Abell 1689 is one of the most massive clusters of galaxies known, making it a superb venue for the study of dark matter. That’s because the cluster, some 2.2 billion light years away, creates gravitational lensing that magnifies and distorts the light from galaxies far beyond it. Astronomers used Abell 1689 in 2008 to identify one of the youngest and brightest galaxies ever seen, a galaxy in existence a mere 700 million years after the beginning of the universe. That find, A1689-zD1, turned out to be ablaze with star formation in an era when stars were only beginning to emerge.

New Hubble studies have now used Abell 1689 yet again to make some of the most detailed maps yet of dark matter. The idea is this: The cluster’s gravitational lensing bends and amplifies the light of objects beyond it. The researchers, led by JPL’s Dan Coe, go to work on the distorted images that result, figuring out the mass it would take to produce them. If the galaxies we see in the cluster were the sole source of gravity, the distortions would be much weaker. To straighten out the images, then, requires a great deal of dark matter within the cluster.

Image: Compass and Scale Image for Abell 1689 Dark Matter Map. Credit: NASA, ESA, D. Coe (NASA, Jet Propulsion Laboratory/California Institute of Technology, and Space Telescope Science Institute), N. Benitez (Institute of Astrophysics of Andulusia, Spain), T. Broadhurst (University of the Basque Country, Spain), and H. Ford (Johns Hopkins University).

The lensing effect is powerful, with the Coe team finding 135 multiple images of 42 background galaxies at distances ranging from 7 to 12 billion light years. The map of dark matter distribution that results from this work, if verified, would represent the highest resolution depiction of a galactic cluster’s dark matter distribution yet produced.
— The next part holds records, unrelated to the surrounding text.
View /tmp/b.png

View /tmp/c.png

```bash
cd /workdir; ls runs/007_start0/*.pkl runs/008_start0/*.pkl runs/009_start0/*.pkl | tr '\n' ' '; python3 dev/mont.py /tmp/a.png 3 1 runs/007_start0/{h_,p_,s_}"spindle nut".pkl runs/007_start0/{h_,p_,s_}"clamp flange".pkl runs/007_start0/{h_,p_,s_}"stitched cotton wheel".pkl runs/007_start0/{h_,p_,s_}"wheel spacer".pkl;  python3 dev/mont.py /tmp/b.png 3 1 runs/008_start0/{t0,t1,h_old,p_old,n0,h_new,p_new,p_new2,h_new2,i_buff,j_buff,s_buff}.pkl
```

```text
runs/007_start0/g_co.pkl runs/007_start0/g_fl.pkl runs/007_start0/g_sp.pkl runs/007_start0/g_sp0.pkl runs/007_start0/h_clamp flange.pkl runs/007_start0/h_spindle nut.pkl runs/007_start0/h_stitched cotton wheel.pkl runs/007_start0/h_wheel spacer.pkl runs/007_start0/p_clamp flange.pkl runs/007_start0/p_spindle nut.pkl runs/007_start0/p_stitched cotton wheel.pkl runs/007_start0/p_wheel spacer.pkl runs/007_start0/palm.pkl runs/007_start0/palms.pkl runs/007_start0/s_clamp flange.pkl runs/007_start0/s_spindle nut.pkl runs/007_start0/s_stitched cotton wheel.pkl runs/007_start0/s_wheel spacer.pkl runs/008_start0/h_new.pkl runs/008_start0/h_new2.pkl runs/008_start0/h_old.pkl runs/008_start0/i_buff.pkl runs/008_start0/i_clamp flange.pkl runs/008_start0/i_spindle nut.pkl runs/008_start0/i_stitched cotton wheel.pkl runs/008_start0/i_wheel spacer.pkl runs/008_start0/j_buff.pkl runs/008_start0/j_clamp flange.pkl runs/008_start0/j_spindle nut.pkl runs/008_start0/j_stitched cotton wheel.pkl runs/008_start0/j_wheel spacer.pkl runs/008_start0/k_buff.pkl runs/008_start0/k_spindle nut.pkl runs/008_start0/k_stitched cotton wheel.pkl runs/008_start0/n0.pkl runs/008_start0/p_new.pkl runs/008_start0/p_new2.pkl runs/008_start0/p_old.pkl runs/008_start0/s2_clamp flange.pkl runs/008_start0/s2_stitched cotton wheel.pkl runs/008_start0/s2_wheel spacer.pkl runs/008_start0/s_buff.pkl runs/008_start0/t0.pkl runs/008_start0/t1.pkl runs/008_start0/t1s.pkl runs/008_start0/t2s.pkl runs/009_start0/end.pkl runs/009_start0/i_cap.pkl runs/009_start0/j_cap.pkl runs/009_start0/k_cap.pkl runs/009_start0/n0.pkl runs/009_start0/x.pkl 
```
It’s a particularly interesting result because the effects of dark energy, pushing against the gravitational pull of dark matter, should have had a disruptive effect on the growth of the cluster. The results parallel studies of other galactic clusters with dense cores, leading Coe to this conclusion:

“Galaxy clusters, therefore, would had to have started forming billions of years earlier in order to build up to the numbers we see today. At earlier times, the universe was smaller and more densely packed with dark matter. Abell 1689 appears to have been well fed at birth by the dense matter surrounding it in the early universe. The cluster has carried this bulk with it through its adult life to appear as we observe it today.”

Galaxy clusters, in other words, probably formed earlier than previously thought, before dark energy could go to work to inhibit their growth. Coe’s work with mathematician Edward Fuselier has produced new techniques for calculating the dark energy map, a feat the scientist likens to ‘cracking the code’ of gravitational lensing. Adds Coe:

“Other methods are based on making a series of guesses as to what the mass map is, and then astronomers find the one that best fits the data. Using our method, we can obtain, directly from the data, a mass map that gives a perfect fit.”

The analysis method in play is called LensPerfect, described this way in the paper on this work:

LensPerfect is a novel approach to gravitational lens mass map reconstruction. The 100+ SL features produced by A1689 present us with a large puzzle. We must produce a mass model of A1689 with the correct amounts of mass in all the right places to deflect light from 30+ background galaxies into multiple paths such that they arrive at the 100+ positions observed.

Most SL [strong gravitational lensing] analysis methods construct many possible models and then iterate to find that which best matches the data. LensPerfect instead uses direct matrix inversion to find perfect solutions to the input data. Using LensPerfect, we may, for the first time, obtain a mass map solution which perfectly12 reproduces the input positions of all 100+ multiple images observed in A1689.

Gravitational lens work, then, involves reconstructing the actual mass distribution based on the highly magnified and distorted images produced by the lensing. It’s no small feat, but dark matter and dark energy are among the highest priority targets for modern science. Sharpening our tools for understanding what lensing is telling us is a step toward understanding both. This work studies dark energy through matter which, though dark, is increasingly within the grasp of study because of its profound effects on spacetime at the galactic cluster scale.

More clusters are to be studied in the same way through the Cluster Lensing and Supernova survey with Hubble (CLASH) program, which will examine 25 clusters over the course of the next three years. Conclusive evidence of early cluster formation may help us put some boundaries on dark energy in the early universe. Let’s hope so, for a universe of which we see and understand a mere four percent (the rest being dark matter and dark energy) is a challenge that energizes the very heart of physics.

The paper is Coe et al., “A High-Resolution Mass Map of Galaxy Cluster Substructure: LensPerfect Analysis of A1689,” The Astrophysical Journal 722 (2010), pp. 1-25 (abstract).